Как будто море чьей-то жертвы ожидало.
Стальной гигант кренился и стонал!
– Подходящая?
– Сила, – говорю. – Маршировать-то под нее можно?
– Это как спеть, – сказал Юрик. – Ать-два – левой! Ать-два – ле… Но на при-зы-ы-ыв влю-блен-ного матро-оса ска-за-ла ле-ди: “НЕТ!”, по-тупив в во-ду взор! За-би-лось серд-це в нем, словно крылья аль-батро-оса, и бросил ле-ди он в бу-шу-ю-щий простор!!!
Вот это была песня! Прямо потрясающая! Только леди жалко. Я как представила валы – с нашу пятиэтажку – сразу поняла, чего она всю дорогу стояла, потупив в воду взор. Ее просто-напросто укачало. Да и матроса явно укачало. Сто против одного: если б не свирепая болтанка, в жизни бы он на такое не решился.
В понедельник слова “Моря грозного” я продиктовала всему классу. Друзья, разумеется, одобрили мой выбор. Особенно эта песня запала в африканское сердце Фреда Отуко из Кении. (Фред – свой парень, не жмот, угощал нас жвачкой и кока-колой – никто ведь понятия не имел, что это за напиток, думали, пиво.
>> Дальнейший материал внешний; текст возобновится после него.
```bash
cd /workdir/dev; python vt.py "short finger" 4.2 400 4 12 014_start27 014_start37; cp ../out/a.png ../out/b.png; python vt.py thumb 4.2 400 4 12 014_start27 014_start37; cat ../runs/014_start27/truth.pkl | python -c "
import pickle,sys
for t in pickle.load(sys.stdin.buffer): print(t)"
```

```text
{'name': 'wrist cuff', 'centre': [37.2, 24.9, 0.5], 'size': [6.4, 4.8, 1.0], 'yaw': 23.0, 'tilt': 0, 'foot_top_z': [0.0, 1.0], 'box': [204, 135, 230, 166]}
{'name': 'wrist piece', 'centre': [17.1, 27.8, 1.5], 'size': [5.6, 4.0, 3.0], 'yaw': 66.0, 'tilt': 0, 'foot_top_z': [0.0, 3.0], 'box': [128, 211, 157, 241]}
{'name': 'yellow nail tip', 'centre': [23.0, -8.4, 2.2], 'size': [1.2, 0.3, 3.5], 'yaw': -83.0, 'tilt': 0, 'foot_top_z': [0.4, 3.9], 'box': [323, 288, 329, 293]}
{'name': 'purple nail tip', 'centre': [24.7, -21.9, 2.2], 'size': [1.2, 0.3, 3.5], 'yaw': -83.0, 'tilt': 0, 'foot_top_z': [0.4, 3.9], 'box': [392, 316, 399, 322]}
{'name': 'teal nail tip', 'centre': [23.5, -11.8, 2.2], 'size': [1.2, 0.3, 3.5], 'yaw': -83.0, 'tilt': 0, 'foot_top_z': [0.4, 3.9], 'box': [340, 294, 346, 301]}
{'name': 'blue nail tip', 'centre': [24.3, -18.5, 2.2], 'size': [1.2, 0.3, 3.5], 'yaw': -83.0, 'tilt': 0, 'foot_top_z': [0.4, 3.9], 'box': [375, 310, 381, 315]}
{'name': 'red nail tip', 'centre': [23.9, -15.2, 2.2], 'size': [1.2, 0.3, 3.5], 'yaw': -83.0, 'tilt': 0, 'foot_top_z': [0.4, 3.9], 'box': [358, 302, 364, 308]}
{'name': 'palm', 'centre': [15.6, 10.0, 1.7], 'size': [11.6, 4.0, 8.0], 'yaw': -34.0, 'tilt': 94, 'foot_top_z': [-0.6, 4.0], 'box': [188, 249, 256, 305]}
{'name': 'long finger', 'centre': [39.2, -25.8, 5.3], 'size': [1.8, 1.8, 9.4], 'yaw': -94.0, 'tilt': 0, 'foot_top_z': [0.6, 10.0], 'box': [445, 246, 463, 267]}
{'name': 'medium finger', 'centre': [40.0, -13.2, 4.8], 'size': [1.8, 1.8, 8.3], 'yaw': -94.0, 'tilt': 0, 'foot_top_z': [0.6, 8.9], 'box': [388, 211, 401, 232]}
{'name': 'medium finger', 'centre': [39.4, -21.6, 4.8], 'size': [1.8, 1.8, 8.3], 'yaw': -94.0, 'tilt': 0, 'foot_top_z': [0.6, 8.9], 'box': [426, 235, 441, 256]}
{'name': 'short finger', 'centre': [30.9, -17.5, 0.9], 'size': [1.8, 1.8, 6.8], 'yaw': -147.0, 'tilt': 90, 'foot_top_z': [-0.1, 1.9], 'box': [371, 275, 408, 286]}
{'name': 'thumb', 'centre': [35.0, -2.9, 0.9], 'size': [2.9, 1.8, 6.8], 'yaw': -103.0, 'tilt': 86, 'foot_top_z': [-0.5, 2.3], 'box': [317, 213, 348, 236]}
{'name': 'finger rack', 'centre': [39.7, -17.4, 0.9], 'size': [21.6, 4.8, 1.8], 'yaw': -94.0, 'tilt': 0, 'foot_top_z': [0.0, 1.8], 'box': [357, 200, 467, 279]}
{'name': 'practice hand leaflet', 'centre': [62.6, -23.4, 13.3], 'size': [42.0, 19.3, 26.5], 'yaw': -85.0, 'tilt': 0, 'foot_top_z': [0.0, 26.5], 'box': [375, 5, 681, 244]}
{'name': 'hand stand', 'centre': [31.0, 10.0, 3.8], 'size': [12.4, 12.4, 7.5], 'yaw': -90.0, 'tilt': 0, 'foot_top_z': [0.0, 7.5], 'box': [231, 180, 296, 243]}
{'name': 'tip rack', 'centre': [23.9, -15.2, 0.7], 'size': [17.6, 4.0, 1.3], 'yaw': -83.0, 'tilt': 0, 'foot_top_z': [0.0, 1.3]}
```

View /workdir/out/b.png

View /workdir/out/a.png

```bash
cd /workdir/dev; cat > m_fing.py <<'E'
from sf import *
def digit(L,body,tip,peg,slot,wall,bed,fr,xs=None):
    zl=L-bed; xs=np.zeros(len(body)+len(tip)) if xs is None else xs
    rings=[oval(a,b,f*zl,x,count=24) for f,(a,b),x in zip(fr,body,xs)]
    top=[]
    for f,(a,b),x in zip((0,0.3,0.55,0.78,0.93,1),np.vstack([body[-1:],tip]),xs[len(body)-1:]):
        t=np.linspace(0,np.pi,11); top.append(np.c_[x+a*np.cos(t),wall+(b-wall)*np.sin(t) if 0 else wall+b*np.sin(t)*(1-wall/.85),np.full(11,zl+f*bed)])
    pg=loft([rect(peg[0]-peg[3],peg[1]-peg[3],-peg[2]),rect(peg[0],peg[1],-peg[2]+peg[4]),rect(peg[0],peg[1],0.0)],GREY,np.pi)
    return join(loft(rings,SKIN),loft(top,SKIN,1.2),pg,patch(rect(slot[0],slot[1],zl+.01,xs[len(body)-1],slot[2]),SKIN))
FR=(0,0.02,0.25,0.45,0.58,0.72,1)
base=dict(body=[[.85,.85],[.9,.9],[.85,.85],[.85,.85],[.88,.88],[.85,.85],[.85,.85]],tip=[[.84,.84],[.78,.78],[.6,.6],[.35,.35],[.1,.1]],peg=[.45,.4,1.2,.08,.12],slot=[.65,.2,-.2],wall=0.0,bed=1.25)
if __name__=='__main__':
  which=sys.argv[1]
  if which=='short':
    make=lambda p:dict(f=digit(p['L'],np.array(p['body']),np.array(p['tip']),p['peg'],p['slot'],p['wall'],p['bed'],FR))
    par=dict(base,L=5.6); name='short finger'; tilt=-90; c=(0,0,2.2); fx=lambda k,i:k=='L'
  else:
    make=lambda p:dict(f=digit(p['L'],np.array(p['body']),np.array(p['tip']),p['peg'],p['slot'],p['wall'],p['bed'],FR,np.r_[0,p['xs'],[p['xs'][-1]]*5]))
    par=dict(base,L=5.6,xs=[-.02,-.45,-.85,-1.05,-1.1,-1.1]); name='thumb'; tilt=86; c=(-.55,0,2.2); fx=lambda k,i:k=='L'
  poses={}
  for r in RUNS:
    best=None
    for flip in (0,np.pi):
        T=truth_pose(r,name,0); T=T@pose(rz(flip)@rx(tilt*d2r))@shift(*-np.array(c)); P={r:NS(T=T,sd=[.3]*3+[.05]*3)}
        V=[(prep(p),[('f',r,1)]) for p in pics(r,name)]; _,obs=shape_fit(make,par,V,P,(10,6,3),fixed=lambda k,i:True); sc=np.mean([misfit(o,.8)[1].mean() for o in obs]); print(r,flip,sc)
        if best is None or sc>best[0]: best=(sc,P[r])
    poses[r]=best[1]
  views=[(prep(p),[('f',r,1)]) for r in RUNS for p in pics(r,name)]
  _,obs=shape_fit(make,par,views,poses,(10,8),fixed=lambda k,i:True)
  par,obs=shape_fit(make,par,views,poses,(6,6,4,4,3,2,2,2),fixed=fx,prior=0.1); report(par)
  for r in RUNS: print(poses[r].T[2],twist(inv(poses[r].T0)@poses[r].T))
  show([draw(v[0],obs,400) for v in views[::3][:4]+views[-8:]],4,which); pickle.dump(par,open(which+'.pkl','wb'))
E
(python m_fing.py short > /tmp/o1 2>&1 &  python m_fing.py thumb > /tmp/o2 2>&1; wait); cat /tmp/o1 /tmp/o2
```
Он и вещами не пижонил, носил, что выдавали со склада. И так сидело на нем ладно само по себе невзрачное пальто, так был к лицу черный воротник и черная цигейковая ушанка. Особенно когда он во всём этом усаживался в серебристый “мерседес”, который привозил их с братом в интернат и увозил обратно в посольство Кении.)